In multi-hostname deployments, Allow Origin Domain must be set to the Web App's public hostname from which users actually initiate sessions.
The Three Settings That Must Be Mutually Consistent
The most important relationship in zone configuration is the one between Proxy Hostname, Upstream Auth Address, and Allow Origin Domain. All three must describe the same deployment from three different perspectives:
- Allow Origin Domain is what origin the proxy accepts session connection requests from
- Upstream Auth Address is what the proxy calls to validate the session token
- Proxy Hostname is what the client's browser connects to for session traffic
When these three are mutually consistent, sessions work. When any one is misaligned, the failure almost always appears as a session connectivity problem that looks deceptively like an authentication problem.

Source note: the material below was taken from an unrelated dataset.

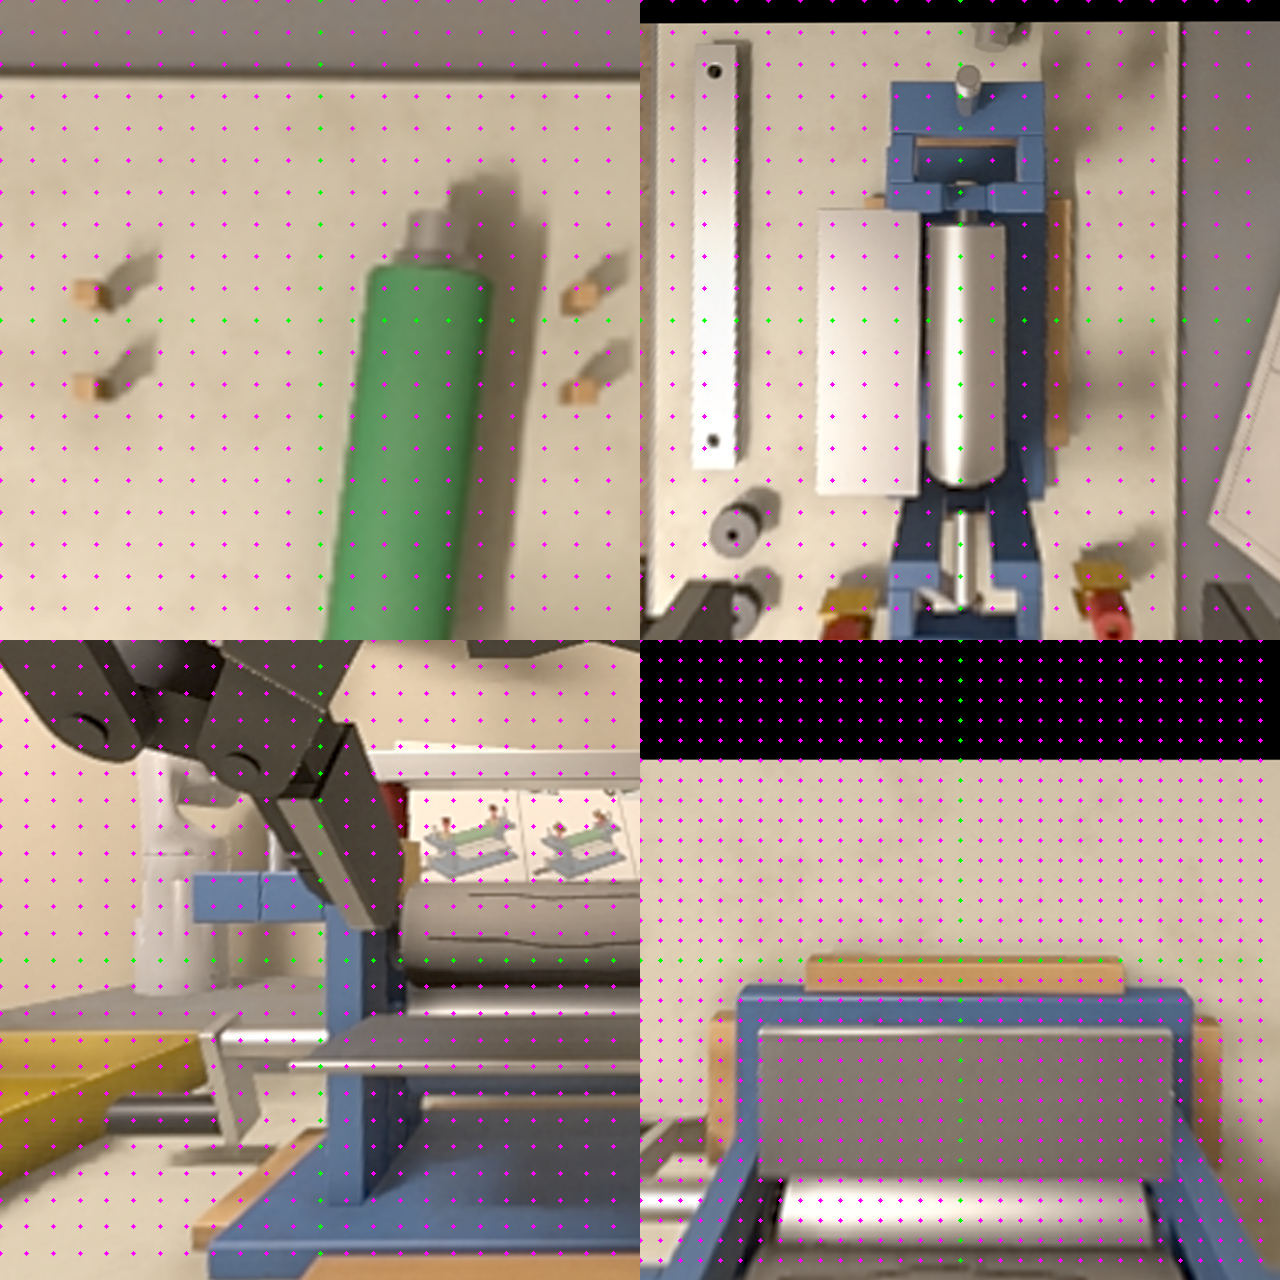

Zone Settings Quick Reference
| Setting | What It Governs | When to Override |
|---|---|---|
| Zone Name | Logical deployment boundary | When multiple regions, enclaves, or tenants exist |
| Allow Origin Domain | CORS security for session connections | When Web App and proxy are on different hostnames |
| Upstream Auth Address | Token validation target | Any multi-server deployment |
| Load Balance Strategy | Resource consumption policy | Cloud: change to Most Load |
| Search Alternate Zones | Overflow to other zones | Disable when zones are compliance or security boundaries |
| Prioritize Static Agents | Static vs. autoscale preference | Disable only when cloud Agents are preferred for performance |
| Proxy Hostname | Client-facing session plane address | Always in multi-zone and dedicated proxy deployments |
| Proxy Port | Session WebSocket port | When proxy listens on non-443 port |
| Enable RDP HTTPS Gateway | Port 443 vs. 3389 for RDP | Enable when clients connect from uncontrolled networks |
| Enable RDP HTTPS DLP | DLP enforcement on RDP sessions | Enable when Kasm must be the DLP enforcement point |
| Restrict RDP Client IP | Anti-replay for RDP sessions | Enable only when source IP is preserved end-to-end |
This article is part of the Kasm Workspaces Reference Architecture Explanation Series.